We Miss the Embarrassment
The historical John the Baptist, until his arrest, was probably Jesus’ teacher and master. In this world, the greater always leads and informs the lesser, and students cannot be greater than their teacher, nor can followers be held in higher regard than the leader. This cultural truth embarrasses “Mark.” While he won’t vilify the other hero John, he must lower him so as not to support a rivalry in the minds of readers between two Israelite heroes.
“Mark” carefully does this. He crafts culturally-plausible dialogue into John’s mouth, claiming abject unworthiness (Mark 1:7). Another thing missing from American Gospel readers’ understanding is that sayings found in the Gospels need not correspond to something factually said by the historical person presented. But that’s fine! Galilean peasant Mary lived her Magnificat (Luke 1:46-55) even if she never actually spoke those words “Luke” places in her mouth. The same applies to John the Baptist in “Mark.”
In the 20s CE, Jesus probably appeared quite inferior to John the Baptist. Later, Gospel writers had to grapple with this. Writing around 70 CE, authors like “Mark” basked in the Easter-light of the Risen Jesus, benefitted from an after-the-fact perspective. Hence, they wrote accordingly.
We Miss the Shame of Jesus’ Origins
“Mark” knows his audience won’t miss the shamefulness of the historical Jesus’ actions. Jesus historically left Nazareth, his ingroup-self, to go join with John and his movement. Although those from a geographically-mobile American perspective miss it, to do that seemed pretty shameful to Mediterranean readers.
Jesus had questionable parentage. In “Mark,” Jesus is identified strangely as “the son of Mary.” That’s an insulting way of saying, “we aren’t sure who his father is.” This is a world where blood tests and DNA are missing, folks. Who is the actual father of any child in the Bible? Biblically speaking, only the male who acknowledges publicly a baby as his own turns a child into his daughter or son.
We Miss our Christmas Devotions!
When reading Mark 1, put all your Christmas decorations away. Put away the Nativity scene, Joseph, and any angels. “Mark,” the earliest narrative Gospel, is oblivious to any of that, so it cannot provide them to us. Folks, many considered Jesus to be a bastard. Ultimately, the sacred author wrote mindful of this scandal.
Mark 1:10-11
On coming up out of the water he saw the sky-vaults being torn open and the Spirit, like a dove, descending upon him. And a voice came from the sky-vaults, “You are my beloved Son; with you I am well pleased.”

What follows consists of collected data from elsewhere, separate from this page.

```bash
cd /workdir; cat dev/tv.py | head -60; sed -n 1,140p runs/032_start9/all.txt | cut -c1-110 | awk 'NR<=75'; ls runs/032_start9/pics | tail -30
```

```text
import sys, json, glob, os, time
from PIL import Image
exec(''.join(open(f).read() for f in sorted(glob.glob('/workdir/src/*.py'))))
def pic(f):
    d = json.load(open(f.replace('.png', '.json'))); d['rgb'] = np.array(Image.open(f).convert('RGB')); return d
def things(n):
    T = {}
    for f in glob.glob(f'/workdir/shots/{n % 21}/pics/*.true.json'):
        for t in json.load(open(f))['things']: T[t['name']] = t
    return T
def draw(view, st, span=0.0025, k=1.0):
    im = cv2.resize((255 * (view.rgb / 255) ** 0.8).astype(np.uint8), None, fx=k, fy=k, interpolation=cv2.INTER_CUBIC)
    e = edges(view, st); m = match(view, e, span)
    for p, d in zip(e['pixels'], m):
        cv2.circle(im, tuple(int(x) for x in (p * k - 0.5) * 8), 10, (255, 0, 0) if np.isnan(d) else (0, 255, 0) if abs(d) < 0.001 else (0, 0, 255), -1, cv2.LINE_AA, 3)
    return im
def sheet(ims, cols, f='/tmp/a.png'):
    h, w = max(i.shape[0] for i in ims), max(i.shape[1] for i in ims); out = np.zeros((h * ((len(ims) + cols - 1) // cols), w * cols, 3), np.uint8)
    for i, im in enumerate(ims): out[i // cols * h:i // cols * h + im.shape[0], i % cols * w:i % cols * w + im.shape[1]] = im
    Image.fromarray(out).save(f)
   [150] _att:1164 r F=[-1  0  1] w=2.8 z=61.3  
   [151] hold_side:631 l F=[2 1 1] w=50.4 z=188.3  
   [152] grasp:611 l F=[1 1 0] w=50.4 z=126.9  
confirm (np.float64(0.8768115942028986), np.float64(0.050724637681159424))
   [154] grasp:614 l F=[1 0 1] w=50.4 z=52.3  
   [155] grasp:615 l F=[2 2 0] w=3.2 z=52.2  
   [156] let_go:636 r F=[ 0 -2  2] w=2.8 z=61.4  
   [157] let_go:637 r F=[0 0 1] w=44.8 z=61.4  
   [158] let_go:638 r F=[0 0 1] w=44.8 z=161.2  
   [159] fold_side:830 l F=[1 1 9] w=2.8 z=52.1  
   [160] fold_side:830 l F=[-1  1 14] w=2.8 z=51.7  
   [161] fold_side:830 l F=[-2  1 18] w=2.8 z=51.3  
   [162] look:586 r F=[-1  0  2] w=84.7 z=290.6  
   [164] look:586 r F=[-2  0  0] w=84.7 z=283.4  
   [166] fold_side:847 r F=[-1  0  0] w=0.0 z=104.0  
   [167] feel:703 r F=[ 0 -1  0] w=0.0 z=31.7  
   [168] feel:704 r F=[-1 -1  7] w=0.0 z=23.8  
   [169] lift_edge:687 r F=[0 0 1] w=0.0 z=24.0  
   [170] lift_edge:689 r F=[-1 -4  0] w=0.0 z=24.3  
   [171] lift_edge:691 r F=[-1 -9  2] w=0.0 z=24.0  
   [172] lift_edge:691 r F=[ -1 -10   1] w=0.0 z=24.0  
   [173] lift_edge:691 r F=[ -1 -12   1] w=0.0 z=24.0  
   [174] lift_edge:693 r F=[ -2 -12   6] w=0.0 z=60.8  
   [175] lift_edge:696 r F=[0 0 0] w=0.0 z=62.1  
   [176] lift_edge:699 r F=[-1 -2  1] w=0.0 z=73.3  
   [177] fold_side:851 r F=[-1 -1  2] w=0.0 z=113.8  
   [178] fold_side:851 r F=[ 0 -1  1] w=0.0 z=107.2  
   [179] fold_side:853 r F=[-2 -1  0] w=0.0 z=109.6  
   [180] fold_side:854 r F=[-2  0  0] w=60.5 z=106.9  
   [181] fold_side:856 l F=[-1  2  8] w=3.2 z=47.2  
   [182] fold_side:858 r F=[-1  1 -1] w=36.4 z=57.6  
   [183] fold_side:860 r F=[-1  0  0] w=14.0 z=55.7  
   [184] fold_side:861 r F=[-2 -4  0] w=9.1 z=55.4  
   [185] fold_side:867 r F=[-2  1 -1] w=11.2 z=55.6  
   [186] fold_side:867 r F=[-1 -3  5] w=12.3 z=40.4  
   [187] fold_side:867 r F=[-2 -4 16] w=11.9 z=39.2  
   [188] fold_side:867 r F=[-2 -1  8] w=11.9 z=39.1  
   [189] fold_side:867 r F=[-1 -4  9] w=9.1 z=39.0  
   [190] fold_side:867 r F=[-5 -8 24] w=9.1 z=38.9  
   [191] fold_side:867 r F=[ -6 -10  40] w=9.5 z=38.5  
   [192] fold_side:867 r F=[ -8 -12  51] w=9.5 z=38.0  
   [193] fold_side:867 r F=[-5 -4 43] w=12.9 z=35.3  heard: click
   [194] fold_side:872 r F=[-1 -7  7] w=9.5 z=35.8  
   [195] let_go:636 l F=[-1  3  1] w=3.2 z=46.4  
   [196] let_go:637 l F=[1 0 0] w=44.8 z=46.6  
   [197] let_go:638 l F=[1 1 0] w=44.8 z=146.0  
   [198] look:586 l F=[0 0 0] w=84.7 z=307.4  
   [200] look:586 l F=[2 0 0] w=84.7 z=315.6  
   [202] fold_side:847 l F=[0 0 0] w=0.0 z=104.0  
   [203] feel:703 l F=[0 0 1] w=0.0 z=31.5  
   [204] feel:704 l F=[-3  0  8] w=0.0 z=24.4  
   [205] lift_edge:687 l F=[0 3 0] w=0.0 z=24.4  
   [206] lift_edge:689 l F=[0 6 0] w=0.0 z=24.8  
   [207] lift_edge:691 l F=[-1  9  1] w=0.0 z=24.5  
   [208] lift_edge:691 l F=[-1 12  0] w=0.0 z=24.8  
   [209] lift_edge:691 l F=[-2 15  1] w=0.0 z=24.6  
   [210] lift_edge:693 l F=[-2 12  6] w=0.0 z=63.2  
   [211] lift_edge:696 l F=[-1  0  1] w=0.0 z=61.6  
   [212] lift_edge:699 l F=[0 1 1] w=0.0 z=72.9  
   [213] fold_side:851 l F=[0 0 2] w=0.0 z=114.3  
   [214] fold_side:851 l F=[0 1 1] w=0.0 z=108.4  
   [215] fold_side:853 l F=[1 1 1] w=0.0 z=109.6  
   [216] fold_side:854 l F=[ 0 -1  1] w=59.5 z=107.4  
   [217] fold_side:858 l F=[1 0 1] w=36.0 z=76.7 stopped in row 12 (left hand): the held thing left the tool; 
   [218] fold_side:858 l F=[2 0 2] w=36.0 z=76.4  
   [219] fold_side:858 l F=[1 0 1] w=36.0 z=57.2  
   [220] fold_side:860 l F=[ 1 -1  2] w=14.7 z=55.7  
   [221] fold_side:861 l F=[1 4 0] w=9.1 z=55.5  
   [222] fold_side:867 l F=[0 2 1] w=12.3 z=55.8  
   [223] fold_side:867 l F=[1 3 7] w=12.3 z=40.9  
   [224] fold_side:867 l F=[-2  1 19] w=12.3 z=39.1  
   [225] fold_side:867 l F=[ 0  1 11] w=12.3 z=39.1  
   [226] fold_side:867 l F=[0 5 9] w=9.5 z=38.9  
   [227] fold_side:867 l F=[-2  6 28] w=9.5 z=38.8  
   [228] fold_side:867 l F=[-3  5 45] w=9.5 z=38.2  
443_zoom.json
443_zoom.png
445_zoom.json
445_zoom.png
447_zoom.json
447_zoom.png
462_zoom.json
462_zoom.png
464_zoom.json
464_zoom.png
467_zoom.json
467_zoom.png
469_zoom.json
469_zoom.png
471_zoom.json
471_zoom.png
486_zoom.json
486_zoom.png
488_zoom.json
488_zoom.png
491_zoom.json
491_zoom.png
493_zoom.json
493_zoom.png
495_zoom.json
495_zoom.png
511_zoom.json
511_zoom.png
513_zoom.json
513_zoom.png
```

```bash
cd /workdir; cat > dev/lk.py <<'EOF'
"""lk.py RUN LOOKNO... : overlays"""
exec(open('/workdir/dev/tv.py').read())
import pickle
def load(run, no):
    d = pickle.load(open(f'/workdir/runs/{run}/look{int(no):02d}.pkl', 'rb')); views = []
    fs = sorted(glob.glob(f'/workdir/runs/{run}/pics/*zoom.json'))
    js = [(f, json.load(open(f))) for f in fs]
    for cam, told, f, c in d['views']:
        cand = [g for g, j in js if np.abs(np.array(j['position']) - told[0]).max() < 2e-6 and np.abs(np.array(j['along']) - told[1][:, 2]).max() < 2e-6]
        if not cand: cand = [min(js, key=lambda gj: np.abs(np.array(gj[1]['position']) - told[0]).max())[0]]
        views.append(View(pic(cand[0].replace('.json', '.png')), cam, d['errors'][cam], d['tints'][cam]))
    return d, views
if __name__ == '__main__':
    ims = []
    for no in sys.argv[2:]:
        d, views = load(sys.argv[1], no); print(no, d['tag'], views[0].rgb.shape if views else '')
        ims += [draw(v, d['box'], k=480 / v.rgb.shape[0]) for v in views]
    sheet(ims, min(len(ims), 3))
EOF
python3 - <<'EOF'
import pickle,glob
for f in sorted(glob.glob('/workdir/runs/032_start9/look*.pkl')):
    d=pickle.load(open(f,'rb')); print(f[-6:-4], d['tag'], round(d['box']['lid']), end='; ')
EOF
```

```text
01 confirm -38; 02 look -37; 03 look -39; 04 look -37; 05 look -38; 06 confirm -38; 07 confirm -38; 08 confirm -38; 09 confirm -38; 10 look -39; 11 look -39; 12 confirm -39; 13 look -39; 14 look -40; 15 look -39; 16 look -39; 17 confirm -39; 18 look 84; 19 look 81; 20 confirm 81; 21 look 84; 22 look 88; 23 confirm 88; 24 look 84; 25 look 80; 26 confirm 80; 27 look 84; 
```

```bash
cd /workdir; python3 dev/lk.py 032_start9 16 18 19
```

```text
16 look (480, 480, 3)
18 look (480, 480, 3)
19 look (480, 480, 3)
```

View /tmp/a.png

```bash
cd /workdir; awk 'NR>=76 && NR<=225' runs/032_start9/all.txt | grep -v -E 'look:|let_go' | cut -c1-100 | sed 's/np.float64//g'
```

Throughout “Mark,” repeatedly the spirit world identifies Jesus as “son of God” or “holy man.” At his baptism, the Divine Voice confirms this for Jesus and John. From Genesis to Revelation, God’s preferred means of communicating to creatures is Altered States of Consciousness experiences.
For ancient Mediterranean readers of “Mark” who considered honor to be everything, a peasant day laborer and artisan from a tiny hamlet could never legitimately be imagined as a great public hero (Mark 6:2-3). But who would dare contest the patron God’s own chosen one, his own son? God’s Word seals the deal.
Summing Up
So much is missing when American Christians read this Gospel story. Ours is not a culture that regularly engages in communicating spirits from Alternate Reality. We tend to block out ASC experiences, except when sleeping or under the influence of a controlled substance. Therefore much of this Sunday’s Gospel story simply doesn’t engage us.
But for our Mediterranean ancestors in the faith, it was a critically important opener to the First Gospel.